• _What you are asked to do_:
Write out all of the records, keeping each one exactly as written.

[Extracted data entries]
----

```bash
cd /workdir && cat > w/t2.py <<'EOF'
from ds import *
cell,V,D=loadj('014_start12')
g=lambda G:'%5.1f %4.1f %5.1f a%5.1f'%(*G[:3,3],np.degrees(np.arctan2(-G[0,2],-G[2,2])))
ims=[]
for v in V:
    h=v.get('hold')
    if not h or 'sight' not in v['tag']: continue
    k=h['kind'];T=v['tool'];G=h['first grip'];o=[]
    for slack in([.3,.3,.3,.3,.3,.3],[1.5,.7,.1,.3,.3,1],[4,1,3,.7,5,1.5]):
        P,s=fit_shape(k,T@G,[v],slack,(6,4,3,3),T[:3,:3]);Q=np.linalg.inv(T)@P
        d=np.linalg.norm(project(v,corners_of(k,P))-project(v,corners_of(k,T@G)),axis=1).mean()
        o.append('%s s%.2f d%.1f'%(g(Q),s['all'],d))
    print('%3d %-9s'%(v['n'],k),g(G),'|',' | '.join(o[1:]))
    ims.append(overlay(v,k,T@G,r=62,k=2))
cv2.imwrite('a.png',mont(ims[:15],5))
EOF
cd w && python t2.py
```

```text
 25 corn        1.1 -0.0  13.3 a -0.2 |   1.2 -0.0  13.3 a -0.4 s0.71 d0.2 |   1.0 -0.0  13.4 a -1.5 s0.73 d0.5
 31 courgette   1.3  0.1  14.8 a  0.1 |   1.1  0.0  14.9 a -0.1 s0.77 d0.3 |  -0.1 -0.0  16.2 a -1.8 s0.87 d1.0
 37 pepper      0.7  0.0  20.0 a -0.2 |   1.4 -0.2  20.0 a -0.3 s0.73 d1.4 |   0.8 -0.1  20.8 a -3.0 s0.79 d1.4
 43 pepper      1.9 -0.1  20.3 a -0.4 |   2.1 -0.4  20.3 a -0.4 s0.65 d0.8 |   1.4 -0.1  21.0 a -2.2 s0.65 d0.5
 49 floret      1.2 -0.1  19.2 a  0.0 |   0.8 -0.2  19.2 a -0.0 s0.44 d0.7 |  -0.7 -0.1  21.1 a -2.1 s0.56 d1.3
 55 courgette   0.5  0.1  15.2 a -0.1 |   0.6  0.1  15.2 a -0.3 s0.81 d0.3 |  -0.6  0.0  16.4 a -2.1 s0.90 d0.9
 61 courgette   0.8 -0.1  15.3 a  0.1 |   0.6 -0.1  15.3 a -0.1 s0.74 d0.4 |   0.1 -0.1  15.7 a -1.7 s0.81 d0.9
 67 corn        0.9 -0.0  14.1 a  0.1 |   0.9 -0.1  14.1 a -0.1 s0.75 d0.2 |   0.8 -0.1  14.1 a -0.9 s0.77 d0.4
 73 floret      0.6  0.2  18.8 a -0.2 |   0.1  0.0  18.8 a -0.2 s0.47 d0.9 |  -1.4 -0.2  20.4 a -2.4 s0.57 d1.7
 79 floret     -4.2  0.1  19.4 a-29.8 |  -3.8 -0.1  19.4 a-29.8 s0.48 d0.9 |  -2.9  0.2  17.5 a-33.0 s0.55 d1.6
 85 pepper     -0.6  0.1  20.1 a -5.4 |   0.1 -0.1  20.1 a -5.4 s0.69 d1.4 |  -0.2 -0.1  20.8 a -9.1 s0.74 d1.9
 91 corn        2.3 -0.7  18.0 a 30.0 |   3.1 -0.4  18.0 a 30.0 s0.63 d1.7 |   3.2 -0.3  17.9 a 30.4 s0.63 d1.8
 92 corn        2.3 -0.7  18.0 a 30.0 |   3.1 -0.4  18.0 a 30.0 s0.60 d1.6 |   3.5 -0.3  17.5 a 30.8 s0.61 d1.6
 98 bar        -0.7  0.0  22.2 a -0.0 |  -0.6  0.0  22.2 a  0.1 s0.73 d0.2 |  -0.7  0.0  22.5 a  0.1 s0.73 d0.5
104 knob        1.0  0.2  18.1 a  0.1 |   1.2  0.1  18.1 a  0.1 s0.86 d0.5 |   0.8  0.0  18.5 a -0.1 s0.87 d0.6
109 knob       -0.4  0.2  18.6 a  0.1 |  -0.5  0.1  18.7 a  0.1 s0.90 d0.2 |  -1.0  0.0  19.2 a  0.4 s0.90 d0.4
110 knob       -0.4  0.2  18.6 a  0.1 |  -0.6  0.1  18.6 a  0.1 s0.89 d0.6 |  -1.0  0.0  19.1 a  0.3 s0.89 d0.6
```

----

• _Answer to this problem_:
```bash
cd /workdir && cat > w/t2.py <<'EOF'
from ds import *
cell,V,D=loadj('014_start12')
g=lambda G:'%5.1f %4.1f %5.1f a%5.1f'%(*G[:3,3],np.degrees(np.arctan2(-G[0,2],-G[2,2])))
ims=[]
for v in V:
    h=v.get('hold')
    if not h or 'sight' not in v['tag']: continue
    k=h['kind'];T=v['tool'];G=h['first grip'];o=[]
    for slack in([.3,.3,.3,.3,.3,.3],[1.5,.7,.1,.3,.3,1],[4,1,3,.7,5,1.5]):
        P,s=fit_shape(k,T@G,[v],slack,(6,4,3,3),T[:3,:3]);Q=np.linalg.inv(T)@P
        d=np.linalg.norm(project(v,corners_of(k,P))-project(v,corners_of(k,T@G)),axis=1).mean()
        o.append('%s s%.2f d%.1f'%(g(Q),s['all'],d))
    print('%3d %-9s'%(v['n'],k),g(G),'|',' | '.join(o[1:]))
    ims.append(overlay(v,k,T@G,r=62,k=2))
cv2.imwrite('a.png',mont(ims[:15],5))
EOF
cd w && python t2.py
```

```text
 25 corn        1.1 -0.0  13.3 a -0.2 |   1.2 -0.0  13.3 a -0.4 s0.71 d0.2 |   1.0 -0.0  13.4 a -1.5 s0.73 d0.5
 31 courgette   1.3  0.1  14.8 a  0.1 |   1.1  0.0  14.9 a -0.1 s0.77 d0.3 |  -0.1 -0.0  16.2 a -1.8 s0.87 d1.0
 37 pepper      0.7  0.0  20.0 a -0.2 |   1.4 -0.2  20.0 a -0.3 s0.73 d1.4 |   0.8 -0.1  20.8 a -3.0 s0.79 d1.4
 43 pepper      1.9 -0.1  20.3 a -0.4 |   2.1 -0.4  20.3 a -0.4 s0.65 d0.8 |   1.4 -0.1  21.0 a -2.2 s0.65 d0.5
 49 floret      1.2 -0.1  19.2 a  0.0 |   0.8 -0.2  19.2 a -0.0 s0.44 d0.7 |  -0.7 -0.1  21.1 a -2.1 s0.56 d1.3
 55 courgette   0.5  0.1  15.2 a -0.1 |   0.6  0.1  15.2 a -0.3 s0.81 d0.3 |  -0.6  0.0  16.4 a -2.1 s0.90 d0.9
 61 courgette   0.8 -0.1  15.3 a  0.1 |   0.6 -0.1  15.3 a -0.1 s0.74 d0.4 |   0.1 -0.1  15.7 a -1.7 s0.81 d0.9
 67 corn        0.9 -0.0  14.1 a  0.1 |   0.9 -0.1  14.1 a -0.1 s0.75 d0.2 |   0.8 -0.1  14.1 a -0.9 s0.77 d0.4
 73 floret      0.6  0.2  18.8 a -0.2 |   0.1  0.0  18.8 a -0.2 s0.47 d0.9 |  -1.4 -0.2  20.4 a -2.4 s0.57 d1.7
 79 floret     -4.2  0.1  19.4 a-29.8 |  -3.8 -0.1  19.4 a-29.8 s0.48 d0.9 |  -2.9  0.2  17.5 a-33.0 s0.55 d1.6
 85 pepper     -0.6  0.1  20.1 a -5.4 |   0.1 -0.1  20.1 a -5.4 s0.69 d1.4 |  -0.2 -0.1  20.8 a -9.1 s0.74 d1.9
 91 corn        2.3 -0.7  18.0 a 30.0 |   3.1 -0.4  18.0 a 30.0 s0.63 d1.7 |   3.2 -0.3  17.9 a 30.4 s0.63 d1.8
 92 corn        2.3 -0.7  18.0 a 30.0 |   3.1 -0.4  18.0 a 30.0 s0.60 d1.6 |   3.5 -0.3  17.5 a 30.8 s0.61 d1.6
 98 bar        -0.7  0.0  22.2 a -0.0 |  -0.6  0.0  22.2 a  0.1 s0.73 d0.2 |  -0.7  0.0  22.5 a  0.1 s0.73 d0.5
104 knob        1.0  0.2  18.1 a  0.1 |   1.2  0.1  18.1 a  0.1 s0.86 d0.5 |   0.8  0.0  18.5 a -0.1 s0.87 d0.6
109 knob       -0.4  0.2  18.6 a  0.1 |  -0.5  0.1  18.7 a  0.1 s0.90 d0.2 |  -1.0  0.0  19.2 a  0.4 s0.90 d0.4
110 knob       -0.4  0.2  18.6 a  0.1 |  -0.6  0.1  18.6 a  0.1 s0.89 d0.6 |  -1.0  0.0  19.1 a  0.3 s0.89 d0.6
```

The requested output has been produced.